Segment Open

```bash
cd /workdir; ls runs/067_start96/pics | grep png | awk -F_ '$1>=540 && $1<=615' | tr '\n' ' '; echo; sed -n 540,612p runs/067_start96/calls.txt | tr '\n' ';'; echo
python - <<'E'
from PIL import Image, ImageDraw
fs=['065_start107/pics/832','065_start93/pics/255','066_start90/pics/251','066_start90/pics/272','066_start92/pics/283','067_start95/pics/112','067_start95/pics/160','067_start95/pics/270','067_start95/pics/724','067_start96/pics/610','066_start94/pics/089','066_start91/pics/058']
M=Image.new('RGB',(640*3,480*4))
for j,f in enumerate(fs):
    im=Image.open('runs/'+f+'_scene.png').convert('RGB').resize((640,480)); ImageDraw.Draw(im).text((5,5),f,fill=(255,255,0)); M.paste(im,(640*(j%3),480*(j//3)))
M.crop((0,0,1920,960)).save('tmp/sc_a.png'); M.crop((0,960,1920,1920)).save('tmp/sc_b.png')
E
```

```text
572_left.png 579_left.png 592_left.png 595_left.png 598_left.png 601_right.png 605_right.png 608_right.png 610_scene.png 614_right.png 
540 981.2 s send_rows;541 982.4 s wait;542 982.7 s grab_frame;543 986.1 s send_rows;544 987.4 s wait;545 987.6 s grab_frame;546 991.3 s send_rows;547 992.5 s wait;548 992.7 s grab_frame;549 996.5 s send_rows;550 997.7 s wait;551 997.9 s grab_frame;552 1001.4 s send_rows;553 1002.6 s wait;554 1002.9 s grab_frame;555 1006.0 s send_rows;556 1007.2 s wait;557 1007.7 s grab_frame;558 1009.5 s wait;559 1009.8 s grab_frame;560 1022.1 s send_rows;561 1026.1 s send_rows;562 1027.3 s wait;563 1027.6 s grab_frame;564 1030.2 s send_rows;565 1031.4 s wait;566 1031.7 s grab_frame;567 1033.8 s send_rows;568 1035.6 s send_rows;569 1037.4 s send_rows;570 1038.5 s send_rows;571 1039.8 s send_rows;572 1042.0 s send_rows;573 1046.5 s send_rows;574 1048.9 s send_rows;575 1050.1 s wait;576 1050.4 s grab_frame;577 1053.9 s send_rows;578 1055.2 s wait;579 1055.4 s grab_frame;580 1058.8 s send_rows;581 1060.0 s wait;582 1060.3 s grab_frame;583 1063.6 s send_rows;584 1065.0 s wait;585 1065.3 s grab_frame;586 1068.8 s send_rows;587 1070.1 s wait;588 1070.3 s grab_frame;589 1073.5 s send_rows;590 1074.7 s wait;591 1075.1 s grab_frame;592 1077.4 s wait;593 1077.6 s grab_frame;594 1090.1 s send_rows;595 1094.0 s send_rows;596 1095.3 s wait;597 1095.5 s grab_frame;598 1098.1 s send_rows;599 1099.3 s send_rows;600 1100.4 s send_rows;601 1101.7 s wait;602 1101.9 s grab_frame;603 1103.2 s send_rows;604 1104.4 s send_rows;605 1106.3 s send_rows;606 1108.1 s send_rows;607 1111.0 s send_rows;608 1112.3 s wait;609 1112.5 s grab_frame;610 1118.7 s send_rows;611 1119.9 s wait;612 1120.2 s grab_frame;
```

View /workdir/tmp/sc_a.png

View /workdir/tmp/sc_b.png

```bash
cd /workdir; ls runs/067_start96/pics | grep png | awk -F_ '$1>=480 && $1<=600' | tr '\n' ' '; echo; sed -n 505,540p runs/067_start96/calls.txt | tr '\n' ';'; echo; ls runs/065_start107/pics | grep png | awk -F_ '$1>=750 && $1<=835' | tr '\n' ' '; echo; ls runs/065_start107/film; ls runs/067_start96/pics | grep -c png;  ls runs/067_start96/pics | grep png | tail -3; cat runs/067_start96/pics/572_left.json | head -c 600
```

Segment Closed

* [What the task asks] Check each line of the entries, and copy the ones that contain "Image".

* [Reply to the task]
from PIL import Image, ImageDraw
M=Image.new('RGB',(640*3,480*4))
    im=Image.open('runs/'+f+'_scene.png').convert('RGB').resize((640,480)); ImageDraw.Draw(im).text((5,5),f,fill=(255,255,0)); M.paste(im,(640*(j%3),480*(j//3)))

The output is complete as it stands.